It is crucial, however, to nuance this liberation as provisional, if not downright shattering. By impersonating Rhinehart, the narrator arrives not at an identity, but the fantasm that is the mode of identification. To follow Rinehartism is to plunge into the very heart of racial melancholia:
So I'd accept it, I'd explore it, rine and heart. I'd plunge into it with both feet and they'd gag. Oh, but wouldn't they gag. … Yes, and I'd let them swoller me until they vomited or burst wide open. Let them gag on what they refuse to see.
(508)
The metaphor of gagging instantiates the melancholic condition of race in America: we gag on what we refuse to see. American culture is continually confronted by a ghost (the ghost of race) that it can neither emit nor swallow.
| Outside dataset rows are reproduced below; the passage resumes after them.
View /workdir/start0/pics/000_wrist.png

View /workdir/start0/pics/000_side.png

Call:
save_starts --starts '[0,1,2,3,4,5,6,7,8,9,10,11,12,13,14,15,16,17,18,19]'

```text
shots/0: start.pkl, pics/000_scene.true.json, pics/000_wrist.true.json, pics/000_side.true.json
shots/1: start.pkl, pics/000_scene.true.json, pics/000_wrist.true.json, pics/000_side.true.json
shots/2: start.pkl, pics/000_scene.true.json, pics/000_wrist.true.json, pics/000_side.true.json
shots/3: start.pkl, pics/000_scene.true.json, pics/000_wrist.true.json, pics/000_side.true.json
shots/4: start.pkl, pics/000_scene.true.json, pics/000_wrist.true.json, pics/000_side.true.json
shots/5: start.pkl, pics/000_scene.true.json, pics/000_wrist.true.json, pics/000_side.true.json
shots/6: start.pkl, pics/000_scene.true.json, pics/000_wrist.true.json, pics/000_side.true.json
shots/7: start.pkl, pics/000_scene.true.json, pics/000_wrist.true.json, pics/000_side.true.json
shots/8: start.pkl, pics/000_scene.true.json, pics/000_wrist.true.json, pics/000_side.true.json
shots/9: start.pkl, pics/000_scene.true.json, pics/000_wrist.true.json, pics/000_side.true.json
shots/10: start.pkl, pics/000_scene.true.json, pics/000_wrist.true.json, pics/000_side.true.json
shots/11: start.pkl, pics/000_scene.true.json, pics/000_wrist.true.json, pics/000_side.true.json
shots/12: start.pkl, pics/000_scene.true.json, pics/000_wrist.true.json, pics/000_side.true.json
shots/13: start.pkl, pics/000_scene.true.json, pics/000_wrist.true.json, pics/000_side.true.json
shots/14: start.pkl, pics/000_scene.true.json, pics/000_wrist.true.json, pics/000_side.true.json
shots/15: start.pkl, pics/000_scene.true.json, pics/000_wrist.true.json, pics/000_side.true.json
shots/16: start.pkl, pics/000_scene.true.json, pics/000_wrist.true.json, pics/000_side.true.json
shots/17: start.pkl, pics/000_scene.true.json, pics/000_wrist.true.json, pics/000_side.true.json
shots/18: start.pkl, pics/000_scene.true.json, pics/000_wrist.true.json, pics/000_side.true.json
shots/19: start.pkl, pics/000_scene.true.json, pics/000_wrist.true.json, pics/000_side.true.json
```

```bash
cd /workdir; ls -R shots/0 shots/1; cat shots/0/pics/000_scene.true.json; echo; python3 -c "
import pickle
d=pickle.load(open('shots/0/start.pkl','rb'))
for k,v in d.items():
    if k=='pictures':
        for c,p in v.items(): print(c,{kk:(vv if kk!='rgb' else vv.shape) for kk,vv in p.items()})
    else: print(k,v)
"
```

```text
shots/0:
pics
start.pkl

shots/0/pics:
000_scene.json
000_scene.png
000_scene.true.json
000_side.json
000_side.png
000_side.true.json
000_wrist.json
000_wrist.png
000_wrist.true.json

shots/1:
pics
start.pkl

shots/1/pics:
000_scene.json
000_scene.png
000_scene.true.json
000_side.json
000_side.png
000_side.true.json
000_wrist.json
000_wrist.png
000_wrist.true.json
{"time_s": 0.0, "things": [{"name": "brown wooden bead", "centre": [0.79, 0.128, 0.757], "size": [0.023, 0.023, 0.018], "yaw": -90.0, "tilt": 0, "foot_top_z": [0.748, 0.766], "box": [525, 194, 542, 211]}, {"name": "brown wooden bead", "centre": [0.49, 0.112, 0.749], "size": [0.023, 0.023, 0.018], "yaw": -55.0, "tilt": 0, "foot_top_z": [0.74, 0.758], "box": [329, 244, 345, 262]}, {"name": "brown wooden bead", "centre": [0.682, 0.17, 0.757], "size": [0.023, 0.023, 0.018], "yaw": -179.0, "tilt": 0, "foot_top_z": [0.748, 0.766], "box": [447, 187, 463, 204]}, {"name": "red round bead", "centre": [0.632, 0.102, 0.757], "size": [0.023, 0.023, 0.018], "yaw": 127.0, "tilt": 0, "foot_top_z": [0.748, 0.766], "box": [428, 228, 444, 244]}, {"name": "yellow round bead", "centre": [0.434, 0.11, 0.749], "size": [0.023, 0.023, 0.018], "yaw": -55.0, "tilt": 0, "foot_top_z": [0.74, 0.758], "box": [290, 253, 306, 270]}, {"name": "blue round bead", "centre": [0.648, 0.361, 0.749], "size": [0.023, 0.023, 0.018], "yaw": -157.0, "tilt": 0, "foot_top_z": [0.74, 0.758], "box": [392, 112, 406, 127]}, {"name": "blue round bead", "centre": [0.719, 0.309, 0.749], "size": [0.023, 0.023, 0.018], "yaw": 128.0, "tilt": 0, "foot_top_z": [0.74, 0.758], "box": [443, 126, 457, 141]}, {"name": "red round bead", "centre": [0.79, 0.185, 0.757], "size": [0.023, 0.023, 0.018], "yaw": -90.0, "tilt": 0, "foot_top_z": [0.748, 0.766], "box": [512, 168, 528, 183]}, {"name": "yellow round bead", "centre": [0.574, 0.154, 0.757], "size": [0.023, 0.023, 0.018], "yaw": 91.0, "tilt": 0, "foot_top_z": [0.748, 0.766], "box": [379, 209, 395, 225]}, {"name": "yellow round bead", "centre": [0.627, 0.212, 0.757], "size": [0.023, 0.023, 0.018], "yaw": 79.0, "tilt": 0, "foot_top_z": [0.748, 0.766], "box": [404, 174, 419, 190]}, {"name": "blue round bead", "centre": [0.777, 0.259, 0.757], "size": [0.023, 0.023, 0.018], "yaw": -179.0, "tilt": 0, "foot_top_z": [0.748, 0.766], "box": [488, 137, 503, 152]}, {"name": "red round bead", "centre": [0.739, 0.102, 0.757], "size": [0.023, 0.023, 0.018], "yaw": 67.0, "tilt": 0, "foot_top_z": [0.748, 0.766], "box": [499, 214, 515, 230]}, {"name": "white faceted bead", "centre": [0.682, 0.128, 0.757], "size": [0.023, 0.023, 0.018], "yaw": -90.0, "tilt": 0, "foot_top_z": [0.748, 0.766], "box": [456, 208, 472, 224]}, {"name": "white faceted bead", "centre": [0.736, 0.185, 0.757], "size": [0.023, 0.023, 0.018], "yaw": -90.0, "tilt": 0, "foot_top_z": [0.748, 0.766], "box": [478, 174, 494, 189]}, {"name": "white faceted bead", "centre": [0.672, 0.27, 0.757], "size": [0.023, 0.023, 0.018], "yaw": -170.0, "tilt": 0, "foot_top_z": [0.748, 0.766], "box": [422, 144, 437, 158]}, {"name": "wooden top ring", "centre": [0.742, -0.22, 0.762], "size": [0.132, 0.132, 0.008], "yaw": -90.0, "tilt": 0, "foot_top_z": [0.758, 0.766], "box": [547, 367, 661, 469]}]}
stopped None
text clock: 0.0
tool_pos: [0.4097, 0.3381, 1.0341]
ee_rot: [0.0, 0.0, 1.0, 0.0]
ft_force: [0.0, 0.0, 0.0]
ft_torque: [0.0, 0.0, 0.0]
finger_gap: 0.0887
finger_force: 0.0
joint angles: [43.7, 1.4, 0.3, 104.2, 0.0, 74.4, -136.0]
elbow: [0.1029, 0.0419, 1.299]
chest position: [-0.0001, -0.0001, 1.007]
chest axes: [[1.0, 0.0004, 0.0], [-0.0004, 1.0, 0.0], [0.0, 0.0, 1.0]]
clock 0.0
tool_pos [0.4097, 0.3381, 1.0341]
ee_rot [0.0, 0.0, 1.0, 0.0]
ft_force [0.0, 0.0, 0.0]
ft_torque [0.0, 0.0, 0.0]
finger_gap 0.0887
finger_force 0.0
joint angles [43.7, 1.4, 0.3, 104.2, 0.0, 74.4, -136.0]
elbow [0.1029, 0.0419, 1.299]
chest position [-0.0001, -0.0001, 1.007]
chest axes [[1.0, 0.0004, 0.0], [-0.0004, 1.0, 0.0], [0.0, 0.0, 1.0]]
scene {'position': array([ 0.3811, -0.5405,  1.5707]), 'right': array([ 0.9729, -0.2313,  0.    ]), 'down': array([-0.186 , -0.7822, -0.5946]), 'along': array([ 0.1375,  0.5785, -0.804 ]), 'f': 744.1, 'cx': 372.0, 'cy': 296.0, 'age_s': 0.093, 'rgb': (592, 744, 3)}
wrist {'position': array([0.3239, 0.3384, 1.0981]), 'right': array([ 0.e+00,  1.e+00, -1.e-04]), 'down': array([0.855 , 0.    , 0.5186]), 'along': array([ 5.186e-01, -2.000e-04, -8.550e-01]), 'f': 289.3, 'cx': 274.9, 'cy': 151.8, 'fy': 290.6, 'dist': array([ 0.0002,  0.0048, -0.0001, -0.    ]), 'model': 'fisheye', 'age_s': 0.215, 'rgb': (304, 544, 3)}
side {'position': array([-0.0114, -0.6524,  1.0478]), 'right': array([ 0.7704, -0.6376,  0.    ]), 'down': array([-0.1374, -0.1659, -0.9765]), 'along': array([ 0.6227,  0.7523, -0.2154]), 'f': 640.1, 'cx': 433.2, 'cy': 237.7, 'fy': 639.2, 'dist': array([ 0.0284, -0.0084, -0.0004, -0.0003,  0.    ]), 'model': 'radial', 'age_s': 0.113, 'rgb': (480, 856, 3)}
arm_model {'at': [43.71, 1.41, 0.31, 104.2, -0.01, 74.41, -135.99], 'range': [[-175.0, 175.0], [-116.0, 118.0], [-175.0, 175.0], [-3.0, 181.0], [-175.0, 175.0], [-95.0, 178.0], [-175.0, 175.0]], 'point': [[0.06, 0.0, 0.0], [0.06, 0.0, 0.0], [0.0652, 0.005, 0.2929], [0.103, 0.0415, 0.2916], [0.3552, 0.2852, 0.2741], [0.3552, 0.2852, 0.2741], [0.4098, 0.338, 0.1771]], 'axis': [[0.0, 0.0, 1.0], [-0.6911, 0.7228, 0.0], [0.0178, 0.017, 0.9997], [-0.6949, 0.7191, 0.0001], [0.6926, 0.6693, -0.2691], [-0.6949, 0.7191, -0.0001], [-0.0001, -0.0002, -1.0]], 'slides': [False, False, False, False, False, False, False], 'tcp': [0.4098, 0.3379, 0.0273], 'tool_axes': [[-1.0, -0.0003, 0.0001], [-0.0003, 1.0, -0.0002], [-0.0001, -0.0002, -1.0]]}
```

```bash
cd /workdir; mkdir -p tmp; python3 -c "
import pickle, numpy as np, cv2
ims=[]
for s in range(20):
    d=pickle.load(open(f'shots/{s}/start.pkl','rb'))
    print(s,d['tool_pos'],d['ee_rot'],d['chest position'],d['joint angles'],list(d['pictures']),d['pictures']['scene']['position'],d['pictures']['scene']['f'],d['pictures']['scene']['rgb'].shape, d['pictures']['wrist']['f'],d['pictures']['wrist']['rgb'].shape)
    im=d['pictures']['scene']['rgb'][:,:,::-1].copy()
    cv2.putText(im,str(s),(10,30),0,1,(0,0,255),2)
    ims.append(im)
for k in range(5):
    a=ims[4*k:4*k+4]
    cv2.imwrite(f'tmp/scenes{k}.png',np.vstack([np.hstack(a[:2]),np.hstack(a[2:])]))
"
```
Rinehart as a “Spiritual Technologist” recommends a remedy for that social malady: “Behold the Invisible”(495)—the invisibility that serves as a precondition for visibility. When Toni Morrison speaks of the “African-American presence” in American literature, what is the status of that “presence”? Is she referring to “real” African-American presence or the fantasm of African-American presence? I propose that the answer can only be the latter. The racialization and phantomization of African-Americans exist to condition “American” presence. The always already ghostly presence of African-Americans in American literature implies that the entire process of racialization, of configuring visibility (who is white, who is black; who is visible, who is not), must be considered as itself a wholly melancholic activity. The act of delineating absence preconditions presence. Race in America is thus “stuck” within the moebius band of inclusion and exclusion.
Invisible Man finally hints that the first solution to that melancholic condition is not to recover a presence that never was, but to recognize the disembodiment that is both the master and the slave. Disembodiment, metaphorized by Rinehart, becomes literalized in the narrator's hallucination, the scene of castration. In that state of neither dreaming nor waking, he confronts the groups that he has encountered and their particular brands of incorporative histories and ideologies:
I lay the prisoner of a group consisting of Jack and Emerson and Bledsoe and Norton and Ras and the school superintendent. … They were demanding that I return to them and were annoyed with my refusal.
“No,” I said. “I am through with all your illusions and lies. …”
But now they came forward with a knife … and I felt the bright red pain and they took the two bloody blobs and cast them over the bridge, and out of my anguish I saw them curve up and catch beneath the apex of the curving arch of the bridge, to hang there, dripping down through the sunlight into the dark red water.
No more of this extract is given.